某批評サイトでは、長い長いと言われてますが、私自身はそんなに長くは感じませんでした。といっても私は奈都美のnormalエンド、trueエンド、深佳true エンドしかクリアしてませんので、あまり参考にならないかもしれませんが(笑)、フルコンするつもりなら確かに長いと思います。ただ、どのヒロインのtrueエンドもグランドフィナーレ仕様だと思いますので、ほぼ大差ないと思って間違いないです。


他所の感想で、「冗長な日常パートが~」と言われてますが、主人公がロボットという性質上、やたら分析的な思考をしますので、長くなるのはある意味必然です。逆に和樹の一日を追体験していると思えば短いくらいとも言えます。こう思ってしまうのも、和樹に感情移入してしまうからでしょうか?「ハローワールド」を立ち上げて、タイトル画面の「初めから」をクリックすると同時に、和樹はこの世界にロボットとしての生を受けます。なんというか結末を知ってるだけに、その事実が重い(笑)どうしてもこういう展開に私は弱いみたいです。。


作風としては、ニトロプラスらしく熱い感じです。和樹が電覚を用いて活躍するところは、さすがロボット!という感じで彼にしかできない活躍をします。彼にしかできない、というと俺TUEE系の主人公を想起しますが、あまりすんなりとは解決しません。そこにモヤモヤしますが逆に何でも解決できてしまう主人公の方が異常だと悟りました。いや、最近の俺TUEE 系も好きですけどね(笑)


では、ひとりでは解決できない事態をどうやって解決したのか?作中で良いことを言ってた記憶があります。「みんなで協力してこの事態を解決するために、僕にしかできないことを、僕がやる。」正にtrueエンドがこの言葉を体で表したようなルートで、本物のチームプレイ、one for all,all for one とは何なのか?その本質の一端を掴めたような気がしました。

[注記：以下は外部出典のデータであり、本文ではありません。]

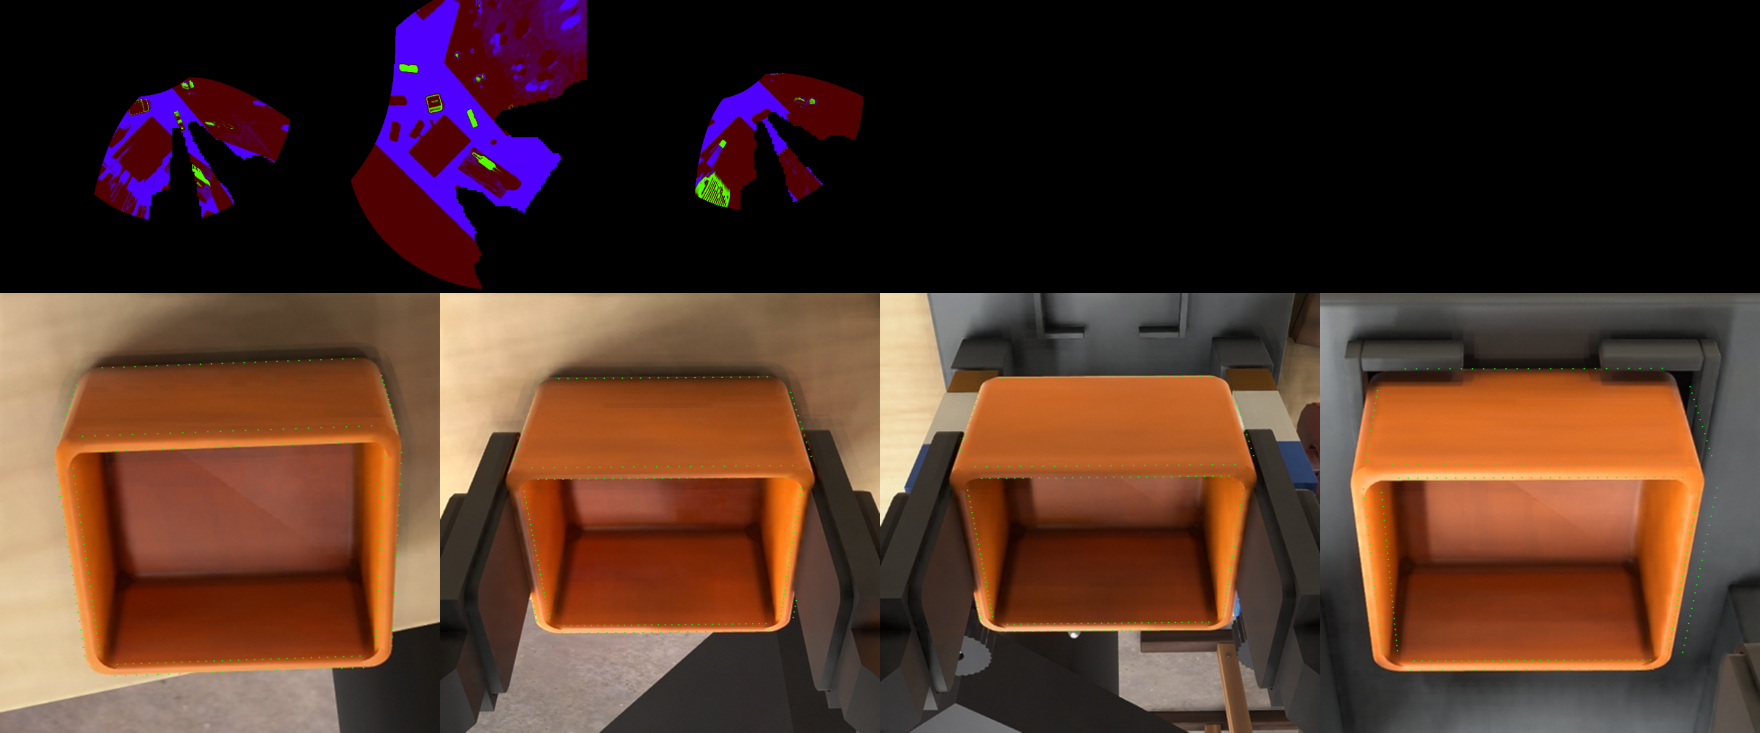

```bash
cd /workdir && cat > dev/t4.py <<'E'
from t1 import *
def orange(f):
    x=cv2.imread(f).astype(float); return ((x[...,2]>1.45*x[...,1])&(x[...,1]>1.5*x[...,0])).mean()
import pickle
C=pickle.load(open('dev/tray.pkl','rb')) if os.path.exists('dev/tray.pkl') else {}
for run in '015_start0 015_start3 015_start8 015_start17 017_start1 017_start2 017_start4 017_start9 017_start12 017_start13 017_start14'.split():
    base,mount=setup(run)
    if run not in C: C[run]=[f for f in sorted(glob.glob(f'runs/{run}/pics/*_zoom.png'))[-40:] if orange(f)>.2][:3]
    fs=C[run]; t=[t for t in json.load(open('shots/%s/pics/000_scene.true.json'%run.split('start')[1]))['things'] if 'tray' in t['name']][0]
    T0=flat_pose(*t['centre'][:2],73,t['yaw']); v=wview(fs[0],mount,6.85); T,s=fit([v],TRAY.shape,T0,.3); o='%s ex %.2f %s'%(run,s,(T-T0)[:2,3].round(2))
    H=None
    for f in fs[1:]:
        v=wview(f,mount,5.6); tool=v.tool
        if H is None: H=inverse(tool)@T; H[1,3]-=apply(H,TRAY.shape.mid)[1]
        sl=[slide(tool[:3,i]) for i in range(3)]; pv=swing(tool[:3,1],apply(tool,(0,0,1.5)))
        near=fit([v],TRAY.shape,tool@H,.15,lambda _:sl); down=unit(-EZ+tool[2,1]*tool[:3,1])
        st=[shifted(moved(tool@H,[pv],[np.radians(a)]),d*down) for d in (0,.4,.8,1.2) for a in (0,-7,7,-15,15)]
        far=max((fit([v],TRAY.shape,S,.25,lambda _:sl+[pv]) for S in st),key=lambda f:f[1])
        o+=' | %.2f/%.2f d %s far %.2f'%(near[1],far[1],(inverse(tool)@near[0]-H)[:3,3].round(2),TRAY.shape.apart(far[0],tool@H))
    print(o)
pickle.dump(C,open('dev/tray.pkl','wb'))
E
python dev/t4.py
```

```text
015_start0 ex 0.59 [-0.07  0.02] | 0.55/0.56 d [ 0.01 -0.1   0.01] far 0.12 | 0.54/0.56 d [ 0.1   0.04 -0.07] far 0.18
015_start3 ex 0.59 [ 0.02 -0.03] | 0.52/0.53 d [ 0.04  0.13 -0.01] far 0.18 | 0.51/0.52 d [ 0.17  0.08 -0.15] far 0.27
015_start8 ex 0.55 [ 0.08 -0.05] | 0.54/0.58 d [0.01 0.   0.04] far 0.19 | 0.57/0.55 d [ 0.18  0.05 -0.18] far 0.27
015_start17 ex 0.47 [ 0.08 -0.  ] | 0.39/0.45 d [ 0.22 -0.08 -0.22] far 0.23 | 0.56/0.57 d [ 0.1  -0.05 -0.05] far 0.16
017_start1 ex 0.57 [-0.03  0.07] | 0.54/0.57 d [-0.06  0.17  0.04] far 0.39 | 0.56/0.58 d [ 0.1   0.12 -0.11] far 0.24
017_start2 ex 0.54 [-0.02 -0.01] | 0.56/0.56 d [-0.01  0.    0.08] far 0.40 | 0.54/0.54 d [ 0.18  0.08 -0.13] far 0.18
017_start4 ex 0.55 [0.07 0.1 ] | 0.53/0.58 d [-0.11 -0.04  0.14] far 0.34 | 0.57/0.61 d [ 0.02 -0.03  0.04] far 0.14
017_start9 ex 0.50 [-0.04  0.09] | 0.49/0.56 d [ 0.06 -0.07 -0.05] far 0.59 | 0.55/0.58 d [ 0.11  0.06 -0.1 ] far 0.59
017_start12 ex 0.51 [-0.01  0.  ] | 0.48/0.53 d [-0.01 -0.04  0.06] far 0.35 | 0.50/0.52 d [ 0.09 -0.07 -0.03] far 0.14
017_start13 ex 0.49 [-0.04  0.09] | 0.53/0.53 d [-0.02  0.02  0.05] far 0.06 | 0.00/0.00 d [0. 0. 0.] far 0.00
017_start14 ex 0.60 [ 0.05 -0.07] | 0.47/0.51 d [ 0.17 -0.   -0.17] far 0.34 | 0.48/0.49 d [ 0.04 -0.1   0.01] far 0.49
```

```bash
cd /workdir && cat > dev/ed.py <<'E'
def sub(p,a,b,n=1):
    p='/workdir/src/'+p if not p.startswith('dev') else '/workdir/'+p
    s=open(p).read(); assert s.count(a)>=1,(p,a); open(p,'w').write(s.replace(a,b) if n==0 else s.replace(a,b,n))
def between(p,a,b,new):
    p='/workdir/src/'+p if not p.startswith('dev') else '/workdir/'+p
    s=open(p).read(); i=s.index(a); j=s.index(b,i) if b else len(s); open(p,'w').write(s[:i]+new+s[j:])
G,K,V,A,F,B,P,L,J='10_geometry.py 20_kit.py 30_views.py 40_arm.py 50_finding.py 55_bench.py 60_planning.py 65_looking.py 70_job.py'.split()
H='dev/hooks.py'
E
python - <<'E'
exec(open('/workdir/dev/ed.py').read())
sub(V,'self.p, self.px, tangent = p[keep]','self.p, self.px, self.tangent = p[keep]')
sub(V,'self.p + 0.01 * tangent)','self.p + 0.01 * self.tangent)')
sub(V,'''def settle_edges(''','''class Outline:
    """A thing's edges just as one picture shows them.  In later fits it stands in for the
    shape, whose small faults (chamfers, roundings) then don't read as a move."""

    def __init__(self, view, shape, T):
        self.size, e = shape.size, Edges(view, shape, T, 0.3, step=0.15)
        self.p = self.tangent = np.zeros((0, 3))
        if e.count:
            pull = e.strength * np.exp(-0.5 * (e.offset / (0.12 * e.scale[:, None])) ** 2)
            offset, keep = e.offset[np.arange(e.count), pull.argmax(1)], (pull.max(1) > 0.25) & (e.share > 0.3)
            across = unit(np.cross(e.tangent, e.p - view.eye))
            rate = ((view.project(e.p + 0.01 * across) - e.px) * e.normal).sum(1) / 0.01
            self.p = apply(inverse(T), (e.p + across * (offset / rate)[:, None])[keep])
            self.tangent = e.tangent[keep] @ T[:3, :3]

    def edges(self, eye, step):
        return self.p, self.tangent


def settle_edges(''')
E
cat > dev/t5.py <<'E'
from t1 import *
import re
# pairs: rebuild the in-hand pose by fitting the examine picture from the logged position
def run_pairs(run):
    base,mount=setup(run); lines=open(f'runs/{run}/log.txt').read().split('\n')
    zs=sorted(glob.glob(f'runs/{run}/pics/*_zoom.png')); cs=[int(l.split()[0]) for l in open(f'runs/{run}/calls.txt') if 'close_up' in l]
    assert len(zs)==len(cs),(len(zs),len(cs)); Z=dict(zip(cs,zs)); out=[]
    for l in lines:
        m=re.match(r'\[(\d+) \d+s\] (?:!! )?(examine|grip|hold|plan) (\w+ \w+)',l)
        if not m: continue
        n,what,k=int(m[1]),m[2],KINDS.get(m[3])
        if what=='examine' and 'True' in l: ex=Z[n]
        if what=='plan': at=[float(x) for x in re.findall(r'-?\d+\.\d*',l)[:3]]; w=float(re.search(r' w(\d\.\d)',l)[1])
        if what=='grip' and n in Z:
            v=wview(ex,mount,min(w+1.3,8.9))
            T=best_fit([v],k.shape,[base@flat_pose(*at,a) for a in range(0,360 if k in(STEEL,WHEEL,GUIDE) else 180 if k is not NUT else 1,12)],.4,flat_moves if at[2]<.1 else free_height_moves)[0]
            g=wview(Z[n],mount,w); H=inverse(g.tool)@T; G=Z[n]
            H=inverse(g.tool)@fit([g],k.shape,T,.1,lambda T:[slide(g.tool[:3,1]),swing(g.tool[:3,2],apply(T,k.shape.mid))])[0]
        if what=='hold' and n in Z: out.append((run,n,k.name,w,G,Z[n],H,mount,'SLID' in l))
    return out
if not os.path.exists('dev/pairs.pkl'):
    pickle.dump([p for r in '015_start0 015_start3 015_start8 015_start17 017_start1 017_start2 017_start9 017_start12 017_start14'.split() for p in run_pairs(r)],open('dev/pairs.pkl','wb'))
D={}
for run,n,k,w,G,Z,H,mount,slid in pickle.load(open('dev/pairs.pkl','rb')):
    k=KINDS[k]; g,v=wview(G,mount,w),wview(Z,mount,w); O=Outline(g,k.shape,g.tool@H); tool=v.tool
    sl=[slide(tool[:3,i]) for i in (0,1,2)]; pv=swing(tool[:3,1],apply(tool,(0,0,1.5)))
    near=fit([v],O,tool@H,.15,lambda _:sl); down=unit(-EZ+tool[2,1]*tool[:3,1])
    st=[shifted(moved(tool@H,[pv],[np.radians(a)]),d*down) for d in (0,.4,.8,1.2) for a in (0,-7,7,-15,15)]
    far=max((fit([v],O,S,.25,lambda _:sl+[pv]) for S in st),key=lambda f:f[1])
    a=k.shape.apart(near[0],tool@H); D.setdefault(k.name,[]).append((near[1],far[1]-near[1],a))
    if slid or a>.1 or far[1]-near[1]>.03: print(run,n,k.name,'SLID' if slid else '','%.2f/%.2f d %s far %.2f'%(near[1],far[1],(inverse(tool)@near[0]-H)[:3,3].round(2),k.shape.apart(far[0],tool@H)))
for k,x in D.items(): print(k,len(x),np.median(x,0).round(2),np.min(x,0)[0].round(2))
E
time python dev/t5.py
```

trueエンドでは、和樹が暴走したプログラムを制御するために、電波棟からプログラムを修復するエージェントを、ネットワーク中に送信し続けます。明らかな過負荷で和樹の無機頭脳が焼き切れ物理的な限界がやがて訪れます。そして彼は、白くなってゆく意識の中で夢を見ます。彼女達の笑顔、そして、人々の笑顔。今までの思い出が走馬灯のように駆け巡ります。
和樹が焼き切れてしまっても、シミュレーション上では、無事制御できるはずです。しかし、彼女達とこの混乱が片付いたら再会しようという約束を果たすことは出来ませんでした。
しかし、彼は不思議と最期は微笑んでいました。零れ落ちる涙と共に意識が消えていきました。


「・・・約束・・・ごめん・・・」


彼は約束を果たせなくて、後悔していた気持ちはあったと思います。でも、それ以上にこの世界に生まれてこれて幸せだった、という思いの方が強かったのではないでしょうか?ロボットなのに、大切な人達との約束よりも、自己中心的な感情の方が優先される。無責任に見えるけど、ここに本当の幸せの姿が見えて、訴えかけてくるメッセージになる。


私も和樹みたいに、生まれてこれて幸せでした、と言えるのだろうか、とロボットから学ぶのでした。